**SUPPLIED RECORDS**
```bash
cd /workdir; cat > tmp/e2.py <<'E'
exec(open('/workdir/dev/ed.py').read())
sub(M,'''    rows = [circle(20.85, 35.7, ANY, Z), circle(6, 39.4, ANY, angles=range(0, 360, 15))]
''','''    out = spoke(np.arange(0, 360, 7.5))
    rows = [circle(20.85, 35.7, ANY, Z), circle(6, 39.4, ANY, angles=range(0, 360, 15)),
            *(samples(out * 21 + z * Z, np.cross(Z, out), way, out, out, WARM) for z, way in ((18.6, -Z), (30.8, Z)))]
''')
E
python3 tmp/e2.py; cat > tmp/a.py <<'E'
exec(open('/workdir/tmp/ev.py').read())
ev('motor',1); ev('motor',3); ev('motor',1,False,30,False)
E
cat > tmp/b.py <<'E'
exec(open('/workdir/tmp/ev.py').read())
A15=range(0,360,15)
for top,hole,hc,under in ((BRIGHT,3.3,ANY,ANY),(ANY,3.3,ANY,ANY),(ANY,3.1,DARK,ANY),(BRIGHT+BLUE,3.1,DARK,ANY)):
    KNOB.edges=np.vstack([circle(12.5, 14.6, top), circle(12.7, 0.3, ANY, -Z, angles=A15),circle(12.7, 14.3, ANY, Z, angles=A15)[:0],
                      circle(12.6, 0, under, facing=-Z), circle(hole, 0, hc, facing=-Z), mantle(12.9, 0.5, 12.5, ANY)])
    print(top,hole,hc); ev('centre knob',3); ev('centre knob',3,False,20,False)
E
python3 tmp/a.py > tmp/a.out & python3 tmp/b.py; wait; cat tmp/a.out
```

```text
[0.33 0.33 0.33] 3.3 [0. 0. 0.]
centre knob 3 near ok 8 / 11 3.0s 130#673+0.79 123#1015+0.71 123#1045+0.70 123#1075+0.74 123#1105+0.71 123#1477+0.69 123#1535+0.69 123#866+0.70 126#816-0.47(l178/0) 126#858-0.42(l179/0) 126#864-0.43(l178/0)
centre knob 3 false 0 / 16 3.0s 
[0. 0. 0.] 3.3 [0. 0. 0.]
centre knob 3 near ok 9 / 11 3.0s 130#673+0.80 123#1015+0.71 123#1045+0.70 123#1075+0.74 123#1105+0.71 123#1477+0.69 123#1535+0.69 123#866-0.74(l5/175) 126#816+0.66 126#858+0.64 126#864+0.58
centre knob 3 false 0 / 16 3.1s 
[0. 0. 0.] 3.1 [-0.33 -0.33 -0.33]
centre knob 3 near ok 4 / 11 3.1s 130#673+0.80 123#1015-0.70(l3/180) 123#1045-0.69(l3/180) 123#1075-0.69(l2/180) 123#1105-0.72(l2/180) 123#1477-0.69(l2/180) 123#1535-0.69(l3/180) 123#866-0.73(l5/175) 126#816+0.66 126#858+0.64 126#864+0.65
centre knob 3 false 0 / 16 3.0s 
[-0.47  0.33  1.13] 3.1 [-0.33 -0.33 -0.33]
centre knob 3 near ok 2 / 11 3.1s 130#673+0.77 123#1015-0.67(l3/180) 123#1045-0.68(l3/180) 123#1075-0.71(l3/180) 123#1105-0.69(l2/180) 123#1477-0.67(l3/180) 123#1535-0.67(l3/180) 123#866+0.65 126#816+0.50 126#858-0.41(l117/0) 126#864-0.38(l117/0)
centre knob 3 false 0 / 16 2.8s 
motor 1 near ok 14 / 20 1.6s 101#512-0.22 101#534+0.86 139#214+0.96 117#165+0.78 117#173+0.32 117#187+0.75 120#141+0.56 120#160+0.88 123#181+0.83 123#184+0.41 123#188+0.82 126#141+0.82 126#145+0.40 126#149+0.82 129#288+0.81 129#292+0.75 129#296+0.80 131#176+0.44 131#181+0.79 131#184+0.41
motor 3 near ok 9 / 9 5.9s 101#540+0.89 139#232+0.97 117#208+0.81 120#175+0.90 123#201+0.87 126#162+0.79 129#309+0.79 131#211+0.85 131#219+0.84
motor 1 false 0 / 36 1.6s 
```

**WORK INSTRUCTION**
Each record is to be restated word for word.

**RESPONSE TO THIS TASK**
```bash
cd /workdir; cat > tmp/e2.py <<'E'
exec(open('/workdir/dev/ed.py').read())
sub(M,'''    rows = [circle(20.85, 35.7, ANY, Z), circle(6, 39.4, ANY, angles=range(0, 360, 15))]
''','''    out = spoke(np.arange(0, 360, 7.5))
    rows = [circle(20.85, 35.7, ANY, Z), circle(6, 39.4, ANY, angles=range(0, 360, 15)),
            *(samples(out * 21 + z * Z, np.cross(Z, out), way, out, out, WARM) for z, way in ((18.6, -Z), (30.8, Z)))]
''')
E
python3 tmp/e2.py; cat > tmp/a.py <<'E'
exec(open('/workdir/tmp/ev.py').read())
ev('motor',1); ev('motor',3); ev('motor',1,False,30,False)
E
cat > tmp/b.py <<'E'
exec(open('/workdir/tmp/ev.py').read())
A15=range(0,360,15)
for top,hole,hc,under in ((BRIGHT,3.3,ANY,ANY),(ANY,3.3,ANY,ANY),(ANY,3.1,DARK,ANY),(BRIGHT+BLUE,3.1,DARK,ANY)):
    KNOB.edges=np.vstack([circle(12.5, 14.6, top), circle(12.7, 0.3, ANY, -Z, angles=A15),circle(12.7, 14.3, ANY, Z, angles=A15)[:0],
                      circle(12.6, 0, under, facing=-Z), circle(hole, 0, hc, facing=-Z), mantle(12.9, 0.5, 12.5, ANY)])
    print(top,hole,hc); ev('centre knob',3); ev('centre knob',3,False,20,False)
E
python3 tmp/a.py > tmp/a.out & python3 tmp/b.py; wait; cat tmp/a.out
```

```text
[0.33 0.33 0.33] 3.3 [0. 0. 0.]
centre knob 3 near ok 8 / 11 3.0s 130#673+0.79 123#1015+0.71 123#1045+0.70 123#1075+0.74 123#1105+0.71 123#1477+0.69 123#1535+0.69 123#866+0.70 126#816-0.47(l178/0) 126#858-0.42(l179/0) 126#864-0.43(l178/0)
centre knob 3 false 0 / 16 3.0s 
[0. 0. 0.] 3.3 [0. 0. 0.]
centre knob 3 near ok 9 / 11 3.0s 130#673+0.80 123#1015+0.71 123#1045+0.70 123#1075+0.74 123#1105+0.71 123#1477+0.69 123#1535+0.69 123#866-0.74(l5/175) 126#816+0.66 126#858+0.64 126#864+0.58
centre knob 3 false 0 / 16 3.1s 
[0. 0. 0.] 3.1 [-0.33 -0.33 -0.33]
centre knob 3 near ok 4 / 11 3.1s 130#673+0.80 123#1015-0.70(l3/180) 123#1045-0.69(l3/180) 123#1075-0.69(l2/180) 123#1105-0.72(l2/180) 123#1477-0.69(l2/180) 123#1535-0.69(l3/180) 123#866-0.73(l5/175) 126#816+0.66 126#858+0.64 126#864+0.65
centre knob 3 false 0 / 16 3.0s 
[-0.47  0.33  1.13] 3.1 [-0.33 -0.33 -0.33]
centre knob 3 near ok 2 / 11 3.1s 130#673+0.77 123#1015-0.67(l3/180) 123#1045-0.68(l3/180) 123#1075-0.71(l3/180) 123#1105-0.69(l2/180) 123#1477-0.67(l3/180) 123#1535-0.67(l3/180) 123#866+0.65 126#816+0.50 126#858-0.41(l117/0) 126#864-0.38(l117/0)
centre knob 3 false 0 / 16 2.8s 
motor 1 near ok 14 / 20 1.6s 101#512-0.22 101#534+0.86 139#214+0.96 117#165+0.78 117#173+0.32 117#187+0.75 120#141+0.56 120#160+0.88 123#181+0.83 123#184+0.41 123#188+0.82 126#141+0.82 126#145+0.40 126#149+0.82 129#288+0.81 129#292+0.75 129#296+0.80 131#176+0.44 131#181+0.79 131#184+0.41
motor 3 near ok 9 / 9 5.9s 101#540+0.89 139#232+0.97 117#208+0.81 120#175+0.90 123#201+0.87 126#162+0.79 129#309+0.79 131#211+0.85 131#219+0.84
motor 1 false 0 / 36 1.6s 
```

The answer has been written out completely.